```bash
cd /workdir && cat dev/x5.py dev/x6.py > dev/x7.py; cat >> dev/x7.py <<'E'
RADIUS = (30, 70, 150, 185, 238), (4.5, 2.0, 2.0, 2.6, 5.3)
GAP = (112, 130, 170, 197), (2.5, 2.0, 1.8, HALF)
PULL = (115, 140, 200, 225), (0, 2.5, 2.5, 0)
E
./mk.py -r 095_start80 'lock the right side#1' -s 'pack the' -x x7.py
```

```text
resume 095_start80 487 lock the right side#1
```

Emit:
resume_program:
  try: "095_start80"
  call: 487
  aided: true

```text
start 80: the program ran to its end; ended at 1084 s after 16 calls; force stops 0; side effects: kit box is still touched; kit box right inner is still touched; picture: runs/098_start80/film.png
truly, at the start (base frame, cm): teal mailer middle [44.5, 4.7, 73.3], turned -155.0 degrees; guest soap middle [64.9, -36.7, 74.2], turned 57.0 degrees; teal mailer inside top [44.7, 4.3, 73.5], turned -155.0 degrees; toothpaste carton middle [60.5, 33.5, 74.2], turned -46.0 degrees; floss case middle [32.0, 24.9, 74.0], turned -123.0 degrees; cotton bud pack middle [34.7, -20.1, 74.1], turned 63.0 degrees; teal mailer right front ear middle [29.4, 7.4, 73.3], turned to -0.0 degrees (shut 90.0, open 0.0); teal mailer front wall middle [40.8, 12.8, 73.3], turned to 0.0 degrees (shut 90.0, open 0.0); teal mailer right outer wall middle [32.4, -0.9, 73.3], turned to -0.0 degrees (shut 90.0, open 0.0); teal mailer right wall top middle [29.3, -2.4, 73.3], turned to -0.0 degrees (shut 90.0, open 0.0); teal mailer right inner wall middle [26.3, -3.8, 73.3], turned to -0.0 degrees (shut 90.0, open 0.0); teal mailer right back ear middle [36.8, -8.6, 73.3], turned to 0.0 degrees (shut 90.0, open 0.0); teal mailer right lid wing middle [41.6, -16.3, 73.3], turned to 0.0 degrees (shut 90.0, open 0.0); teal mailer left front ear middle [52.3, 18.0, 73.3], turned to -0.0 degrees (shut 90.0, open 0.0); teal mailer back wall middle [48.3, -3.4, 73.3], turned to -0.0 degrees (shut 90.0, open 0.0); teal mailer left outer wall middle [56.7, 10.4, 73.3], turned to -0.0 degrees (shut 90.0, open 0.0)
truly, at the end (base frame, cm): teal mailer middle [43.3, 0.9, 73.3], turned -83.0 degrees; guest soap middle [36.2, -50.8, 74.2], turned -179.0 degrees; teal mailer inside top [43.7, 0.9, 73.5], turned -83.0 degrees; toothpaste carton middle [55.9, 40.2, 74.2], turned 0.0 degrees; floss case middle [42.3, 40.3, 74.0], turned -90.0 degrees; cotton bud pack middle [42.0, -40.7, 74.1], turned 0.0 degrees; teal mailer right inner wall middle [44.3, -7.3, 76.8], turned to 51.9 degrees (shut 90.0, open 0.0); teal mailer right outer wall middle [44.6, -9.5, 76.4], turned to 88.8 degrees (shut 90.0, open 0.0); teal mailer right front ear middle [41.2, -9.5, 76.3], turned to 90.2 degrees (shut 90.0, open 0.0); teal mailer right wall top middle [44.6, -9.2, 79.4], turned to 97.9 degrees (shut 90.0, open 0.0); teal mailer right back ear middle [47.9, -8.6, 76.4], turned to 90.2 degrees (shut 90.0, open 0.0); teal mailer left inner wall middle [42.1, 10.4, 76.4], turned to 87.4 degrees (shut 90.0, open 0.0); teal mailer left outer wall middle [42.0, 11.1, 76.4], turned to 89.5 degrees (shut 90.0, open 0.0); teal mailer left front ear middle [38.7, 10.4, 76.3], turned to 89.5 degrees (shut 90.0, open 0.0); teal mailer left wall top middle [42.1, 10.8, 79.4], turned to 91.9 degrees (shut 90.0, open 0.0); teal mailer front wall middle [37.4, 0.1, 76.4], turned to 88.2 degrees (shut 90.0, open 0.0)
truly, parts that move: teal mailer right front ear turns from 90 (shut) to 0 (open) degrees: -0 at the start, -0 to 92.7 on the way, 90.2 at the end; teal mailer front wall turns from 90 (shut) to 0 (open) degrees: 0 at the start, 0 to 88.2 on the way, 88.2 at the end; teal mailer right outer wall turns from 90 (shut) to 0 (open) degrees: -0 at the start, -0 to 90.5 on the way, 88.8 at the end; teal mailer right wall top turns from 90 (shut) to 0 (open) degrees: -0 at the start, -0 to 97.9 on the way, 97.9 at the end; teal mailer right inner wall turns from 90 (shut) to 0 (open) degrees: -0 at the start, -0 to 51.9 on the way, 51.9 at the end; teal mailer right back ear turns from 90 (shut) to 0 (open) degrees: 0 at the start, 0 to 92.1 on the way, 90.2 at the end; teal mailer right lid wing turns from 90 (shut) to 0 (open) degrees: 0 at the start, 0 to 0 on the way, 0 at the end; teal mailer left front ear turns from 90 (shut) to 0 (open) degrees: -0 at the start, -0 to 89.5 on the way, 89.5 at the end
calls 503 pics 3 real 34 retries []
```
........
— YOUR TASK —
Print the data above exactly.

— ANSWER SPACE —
```bash
cd /workdir && cat dev/x5.py dev/x6.py > dev/x7.py; cat >> dev/x7.py <<'E'
RADIUS = (30, 70, 150, 185, 238), (4.5, 2.0, 2.0, 2.6, 5.3)
GAP = (112, 130, 170, 197), (2.5, 2.0, 1.8, HALF)
PULL = (115, 140, 200, 225), (0, 2.5, 2.5, 0)
E
./mk.py -r 095_start80 'lock the right side#1' -s 'pack the' -x x7.py
```

```text
resume 095_start80 487 lock the right side#1
```

Emit:
resume_program:
  try: "095_start80"
  call: 487
  aided: true

```text
start 80: the program ran to its end; ended at 1084 s after 16 calls; force stops 0; side effects: kit box is still touched; kit box right inner is still touched; picture: runs/098_start80/film.png
truly, at the start (base frame, cm): teal mailer middle [44.5, 4.7, 73.3], turned -155.0 degrees; guest soap middle [64.9, -36.7, 74.2], turned 57.0 degrees; teal mailer inside top [44.7, 4.3, 73.5], turned -155.0 degrees; toothpaste carton middle [60.5, 33.5, 74.2], turned -46.0 degrees; floss case middle [32.0, 24.9, 74.0], turned -123.0 degrees; cotton bud pack middle [34.7, -20.1, 74.1], turned 63.0 degrees; teal mailer right front ear middle [29.4, 7.4, 73.3], turned to -0.0 degrees (shut 90.0, open 0.0); teal mailer front wall middle [40.8, 12.8, 73.3], turned to 0.0 degrees (shut 90.0, open 0.0); teal mailer right outer wall middle [32.4, -0.9, 73.3], turned to -0.0 degrees (shut 90.0, open 0.0); teal mailer right wall top middle [29.3, -2.4, 73.3], turned to -0.0 degrees (shut 90.0, open 0.0); teal mailer right inner wall middle [26.3, -3.8, 73.3], turned to -0.0 degrees (shut 90.0, open 0.0); teal mailer right back ear middle [36.8, -8.6, 73.3], turned to 0.0 degrees (shut 90.0, open 0.0); teal mailer right lid wing middle [41.6, -16.3, 73.3], turned to 0.0 degrees (shut 90.0, open 0.0); teal mailer left front ear middle [52.3, 18.0, 73.3], turned to -0.0 degrees (shut 90.0, open 0.0); teal mailer back wall middle [48.3, -3.4, 73.3], turned to -0.0 degrees (shut 90.0, open 0.0); teal mailer left outer wall middle [56.7, 10.4, 73.3], turned to -0.0 degrees (shut 90.0, open 0.0)
truly, at the end (base frame, cm): teal mailer middle [43.3, 0.9, 73.3], turned -83.0 degrees; guest soap middle [36.2, -50.8, 74.2], turned -179.0 degrees; teal mailer inside top [43.7, 0.9, 73.5], turned -83.0 degrees; toothpaste carton middle [55.9, 40.2, 74.2], turned 0.0 degrees; floss case middle [42.3, 40.3, 74.0], turned -90.0 degrees; cotton bud pack middle [42.0, -40.7, 74.1], turned 0.0 degrees; teal mailer right inner wall middle [44.3, -7.3, 76.8], turned to 51.9 degrees (shut 90.0, open 0.0); teal mailer right outer wall middle [44.6, -9.5, 76.4], turned to 88.8 degrees (shut 90.0, open 0.0); teal mailer right front ear middle [41.2, -9.5, 76.3], turned to 90.2 degrees (shut 90.0, open 0.0); teal mailer right wall top middle [44.6, -9.2, 79.4], turned to 97.9 degrees (shut 90.0, open 0.0); teal mailer right back ear middle [47.9, -8.6, 76.4], turned to 90.2 degrees (shut 90.0, open 0.0); teal mailer left inner wall middle [42.1, 10.4, 76.4], turned to 87.4 degrees (shut 90.0, open 0.0); teal mailer left outer wall middle [42.0, 11.1, 76.4], turned to 89.5 degrees (shut 90.0, open 0.0); teal mailer left front ear middle [38.7, 10.4, 76.3], turned to 89.5 degrees (shut 90.0, open 0.0); teal mailer left wall top middle [42.1, 10.8, 79.4], turned to 91.9 degrees (shut 90.0, open 0.0); teal mailer front wall middle [37.4, 0.1, 76.4], turned to 88.2 degrees (shut 90.0, open 0.0)
truly, parts that move: teal mailer right front ear turns from 90 (shut) to 0 (open) degrees: -0 at the start, -0 to 92.7 on the way, 90.2 at the end; teal mailer front wall turns from 90 (shut) to 0 (open) degrees: 0 at the start, 0 to 88.2 on the way, 88.2 at the end; teal mailer right outer wall turns from 90 (shut) to 0 (open) degrees: -0 at the start, -0 to 90.5 on the way, 88.8 at the end; teal mailer right wall top turns from 90 (shut) to 0 (open) degrees: -0 at the start, -0 to 97.9 on the way, 97.9 at the end; teal mailer right inner wall turns from 90 (shut) to 0 (open) degrees: -0 at the start, -0 to 51.9 on the way, 51.9 at the end; teal mailer right back ear turns from 90 (shut) to 0 (open) degrees: 0 at the start, 0 to 92.1 on the way, 90.2 at the end; teal mailer right lid wing turns from 90 (shut) to 0 (open) degrees: 0 at the start, 0 to 0 on the way, 0 at the end; teal mailer left front ear turns from 90 (shut) to 0 (open) degrees: -0 at the start, -0 to 89.5 on the way, 89.5 at the end
calls 503 pics 3 real 34 retries []
```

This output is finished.